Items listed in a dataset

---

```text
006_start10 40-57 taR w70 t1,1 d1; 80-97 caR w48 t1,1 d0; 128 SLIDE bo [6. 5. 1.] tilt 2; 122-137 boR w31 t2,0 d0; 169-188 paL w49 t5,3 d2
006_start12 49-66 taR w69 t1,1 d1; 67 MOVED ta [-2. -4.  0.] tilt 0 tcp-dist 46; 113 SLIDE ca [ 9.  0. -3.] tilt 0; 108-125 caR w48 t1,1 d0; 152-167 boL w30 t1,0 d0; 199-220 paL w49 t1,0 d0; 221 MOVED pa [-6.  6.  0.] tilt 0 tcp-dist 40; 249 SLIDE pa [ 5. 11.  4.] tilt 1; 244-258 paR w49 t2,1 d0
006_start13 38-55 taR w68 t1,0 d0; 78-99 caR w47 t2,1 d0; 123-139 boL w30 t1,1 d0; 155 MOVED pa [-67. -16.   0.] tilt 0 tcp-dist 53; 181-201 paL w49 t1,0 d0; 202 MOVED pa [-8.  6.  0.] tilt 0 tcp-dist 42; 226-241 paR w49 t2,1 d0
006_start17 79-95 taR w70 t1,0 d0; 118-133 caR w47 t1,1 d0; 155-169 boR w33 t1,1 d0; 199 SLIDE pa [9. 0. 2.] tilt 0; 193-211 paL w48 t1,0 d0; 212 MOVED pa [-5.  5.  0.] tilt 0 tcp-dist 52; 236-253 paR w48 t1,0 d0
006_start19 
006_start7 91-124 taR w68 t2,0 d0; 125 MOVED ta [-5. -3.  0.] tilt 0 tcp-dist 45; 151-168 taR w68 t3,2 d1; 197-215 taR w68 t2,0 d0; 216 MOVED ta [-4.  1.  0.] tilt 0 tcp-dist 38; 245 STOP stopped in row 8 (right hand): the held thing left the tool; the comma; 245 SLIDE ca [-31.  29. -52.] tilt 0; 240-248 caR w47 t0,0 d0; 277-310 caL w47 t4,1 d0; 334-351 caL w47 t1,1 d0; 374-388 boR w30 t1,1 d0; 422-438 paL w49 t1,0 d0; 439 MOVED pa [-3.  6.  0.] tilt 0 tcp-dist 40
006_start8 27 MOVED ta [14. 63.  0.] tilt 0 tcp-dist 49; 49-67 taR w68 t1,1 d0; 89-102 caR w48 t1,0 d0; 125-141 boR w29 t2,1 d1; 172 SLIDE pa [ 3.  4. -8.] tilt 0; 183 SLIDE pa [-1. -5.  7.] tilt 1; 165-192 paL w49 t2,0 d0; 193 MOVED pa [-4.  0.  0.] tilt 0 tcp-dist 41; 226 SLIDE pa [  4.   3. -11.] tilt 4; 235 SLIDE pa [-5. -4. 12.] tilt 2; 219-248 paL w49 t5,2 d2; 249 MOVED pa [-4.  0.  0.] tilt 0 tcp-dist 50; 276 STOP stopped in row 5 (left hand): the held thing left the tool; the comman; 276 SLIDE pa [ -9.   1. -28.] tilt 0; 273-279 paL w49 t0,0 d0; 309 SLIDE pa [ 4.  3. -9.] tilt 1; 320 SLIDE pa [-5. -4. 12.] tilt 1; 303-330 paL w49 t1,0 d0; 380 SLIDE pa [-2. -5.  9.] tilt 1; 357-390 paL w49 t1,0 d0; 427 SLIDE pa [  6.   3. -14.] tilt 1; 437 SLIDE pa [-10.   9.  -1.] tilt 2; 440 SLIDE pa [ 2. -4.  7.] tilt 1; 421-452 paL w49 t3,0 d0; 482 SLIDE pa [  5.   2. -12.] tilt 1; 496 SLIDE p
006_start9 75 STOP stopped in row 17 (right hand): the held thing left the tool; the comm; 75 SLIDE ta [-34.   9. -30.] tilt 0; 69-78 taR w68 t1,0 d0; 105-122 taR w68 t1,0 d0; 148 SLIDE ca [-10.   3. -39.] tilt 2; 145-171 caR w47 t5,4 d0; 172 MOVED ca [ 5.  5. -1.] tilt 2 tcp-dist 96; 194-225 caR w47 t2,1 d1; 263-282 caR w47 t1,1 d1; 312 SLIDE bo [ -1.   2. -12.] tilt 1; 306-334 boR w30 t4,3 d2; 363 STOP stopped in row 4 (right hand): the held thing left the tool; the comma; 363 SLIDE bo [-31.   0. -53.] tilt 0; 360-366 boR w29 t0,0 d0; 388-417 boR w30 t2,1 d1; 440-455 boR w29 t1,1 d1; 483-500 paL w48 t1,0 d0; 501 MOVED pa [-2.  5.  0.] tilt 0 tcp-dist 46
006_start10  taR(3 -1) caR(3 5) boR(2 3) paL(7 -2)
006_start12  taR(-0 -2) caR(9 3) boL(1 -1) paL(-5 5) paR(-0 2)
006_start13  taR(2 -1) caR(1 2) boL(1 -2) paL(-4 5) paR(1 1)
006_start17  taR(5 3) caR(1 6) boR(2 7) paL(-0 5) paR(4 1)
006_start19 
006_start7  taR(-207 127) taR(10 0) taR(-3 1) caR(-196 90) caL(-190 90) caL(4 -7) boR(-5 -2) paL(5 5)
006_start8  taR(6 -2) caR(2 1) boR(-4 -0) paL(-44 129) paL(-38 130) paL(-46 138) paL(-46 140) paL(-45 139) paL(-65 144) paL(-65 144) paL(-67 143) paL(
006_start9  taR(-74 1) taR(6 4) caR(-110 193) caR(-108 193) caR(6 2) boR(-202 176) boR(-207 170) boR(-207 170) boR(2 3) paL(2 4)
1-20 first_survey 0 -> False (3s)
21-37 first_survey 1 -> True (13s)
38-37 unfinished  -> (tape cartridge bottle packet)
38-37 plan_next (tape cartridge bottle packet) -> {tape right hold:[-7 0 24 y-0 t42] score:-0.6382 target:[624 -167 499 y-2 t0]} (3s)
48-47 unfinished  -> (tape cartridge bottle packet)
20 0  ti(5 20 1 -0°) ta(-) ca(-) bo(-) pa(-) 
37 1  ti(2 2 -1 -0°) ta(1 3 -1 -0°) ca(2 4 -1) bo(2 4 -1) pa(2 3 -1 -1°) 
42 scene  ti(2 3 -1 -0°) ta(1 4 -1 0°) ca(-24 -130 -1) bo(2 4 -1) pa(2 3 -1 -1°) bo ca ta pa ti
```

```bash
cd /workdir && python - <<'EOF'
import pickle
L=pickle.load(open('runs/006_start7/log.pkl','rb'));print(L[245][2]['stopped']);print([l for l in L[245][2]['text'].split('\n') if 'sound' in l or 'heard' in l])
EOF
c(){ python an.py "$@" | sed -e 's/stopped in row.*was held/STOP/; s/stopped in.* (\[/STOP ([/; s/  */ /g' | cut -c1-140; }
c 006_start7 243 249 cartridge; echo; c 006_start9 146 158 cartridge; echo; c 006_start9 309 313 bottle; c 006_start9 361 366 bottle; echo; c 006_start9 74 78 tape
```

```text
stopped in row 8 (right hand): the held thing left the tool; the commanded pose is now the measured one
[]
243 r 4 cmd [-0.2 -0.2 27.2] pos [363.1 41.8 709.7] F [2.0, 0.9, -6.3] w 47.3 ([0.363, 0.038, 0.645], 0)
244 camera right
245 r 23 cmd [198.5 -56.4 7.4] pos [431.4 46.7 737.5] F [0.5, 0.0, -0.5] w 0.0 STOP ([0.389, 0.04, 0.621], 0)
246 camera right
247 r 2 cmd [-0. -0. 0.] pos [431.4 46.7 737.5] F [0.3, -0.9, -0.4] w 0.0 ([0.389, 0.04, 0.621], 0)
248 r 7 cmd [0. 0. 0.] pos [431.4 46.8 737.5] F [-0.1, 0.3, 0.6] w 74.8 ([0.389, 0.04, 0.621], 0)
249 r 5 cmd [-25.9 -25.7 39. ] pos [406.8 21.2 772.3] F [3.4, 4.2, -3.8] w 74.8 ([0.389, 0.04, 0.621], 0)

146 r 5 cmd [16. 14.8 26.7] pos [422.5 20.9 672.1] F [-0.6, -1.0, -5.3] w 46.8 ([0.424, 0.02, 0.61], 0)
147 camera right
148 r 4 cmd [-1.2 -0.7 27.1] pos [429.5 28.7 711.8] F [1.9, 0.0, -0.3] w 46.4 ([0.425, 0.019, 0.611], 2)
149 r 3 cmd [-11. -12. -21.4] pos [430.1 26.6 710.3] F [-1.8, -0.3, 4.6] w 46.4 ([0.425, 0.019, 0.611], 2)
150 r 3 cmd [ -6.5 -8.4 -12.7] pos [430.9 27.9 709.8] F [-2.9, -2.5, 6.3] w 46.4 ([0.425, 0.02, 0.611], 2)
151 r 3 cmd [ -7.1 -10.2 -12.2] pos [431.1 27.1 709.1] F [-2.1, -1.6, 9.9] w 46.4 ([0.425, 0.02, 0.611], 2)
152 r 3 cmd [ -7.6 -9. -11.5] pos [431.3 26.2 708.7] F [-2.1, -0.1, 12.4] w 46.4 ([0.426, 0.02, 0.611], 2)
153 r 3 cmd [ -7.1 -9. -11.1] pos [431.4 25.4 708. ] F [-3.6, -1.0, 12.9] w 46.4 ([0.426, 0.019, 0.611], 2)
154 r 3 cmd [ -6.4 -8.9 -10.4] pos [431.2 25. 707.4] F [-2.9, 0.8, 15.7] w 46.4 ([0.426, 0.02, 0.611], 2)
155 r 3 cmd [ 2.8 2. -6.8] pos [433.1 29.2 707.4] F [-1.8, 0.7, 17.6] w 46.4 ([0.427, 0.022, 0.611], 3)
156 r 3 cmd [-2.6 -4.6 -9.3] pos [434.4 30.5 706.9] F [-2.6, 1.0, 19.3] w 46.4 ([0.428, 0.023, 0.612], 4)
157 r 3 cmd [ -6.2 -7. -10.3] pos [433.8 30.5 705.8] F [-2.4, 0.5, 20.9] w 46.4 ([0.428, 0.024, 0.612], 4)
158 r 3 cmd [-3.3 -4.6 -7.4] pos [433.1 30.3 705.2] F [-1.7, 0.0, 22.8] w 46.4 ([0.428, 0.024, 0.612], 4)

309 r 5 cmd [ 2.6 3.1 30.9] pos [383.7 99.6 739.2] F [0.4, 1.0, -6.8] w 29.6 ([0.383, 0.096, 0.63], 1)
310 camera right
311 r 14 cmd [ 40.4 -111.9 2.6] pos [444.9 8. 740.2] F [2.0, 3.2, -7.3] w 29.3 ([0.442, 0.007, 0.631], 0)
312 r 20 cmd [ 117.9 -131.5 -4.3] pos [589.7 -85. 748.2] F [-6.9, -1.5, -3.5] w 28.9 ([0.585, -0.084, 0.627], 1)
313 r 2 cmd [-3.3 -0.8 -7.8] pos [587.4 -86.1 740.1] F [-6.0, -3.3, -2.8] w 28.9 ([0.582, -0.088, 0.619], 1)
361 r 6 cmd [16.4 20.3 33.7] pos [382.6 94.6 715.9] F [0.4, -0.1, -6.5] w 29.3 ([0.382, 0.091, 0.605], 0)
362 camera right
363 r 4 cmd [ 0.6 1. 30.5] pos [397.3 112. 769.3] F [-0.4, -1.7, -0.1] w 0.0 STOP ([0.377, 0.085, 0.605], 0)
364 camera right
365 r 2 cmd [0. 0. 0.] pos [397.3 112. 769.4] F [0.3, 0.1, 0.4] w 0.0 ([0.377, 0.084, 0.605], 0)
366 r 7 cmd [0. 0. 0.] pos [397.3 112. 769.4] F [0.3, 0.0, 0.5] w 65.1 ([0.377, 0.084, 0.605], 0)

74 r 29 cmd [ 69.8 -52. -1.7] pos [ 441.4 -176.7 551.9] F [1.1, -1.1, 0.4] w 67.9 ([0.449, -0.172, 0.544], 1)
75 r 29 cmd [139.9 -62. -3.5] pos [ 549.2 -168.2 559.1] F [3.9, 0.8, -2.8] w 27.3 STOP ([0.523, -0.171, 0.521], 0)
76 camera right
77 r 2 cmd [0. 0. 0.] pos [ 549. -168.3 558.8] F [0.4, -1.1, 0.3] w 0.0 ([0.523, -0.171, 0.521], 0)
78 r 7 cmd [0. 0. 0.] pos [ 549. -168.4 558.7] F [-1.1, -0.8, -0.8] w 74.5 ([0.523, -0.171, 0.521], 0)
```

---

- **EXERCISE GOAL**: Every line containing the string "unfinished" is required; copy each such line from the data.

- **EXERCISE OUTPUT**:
38-37 unfinished  -> (tape cartridge bottle packet)
48-47 unfinished  -> (tape cartridge bottle packet)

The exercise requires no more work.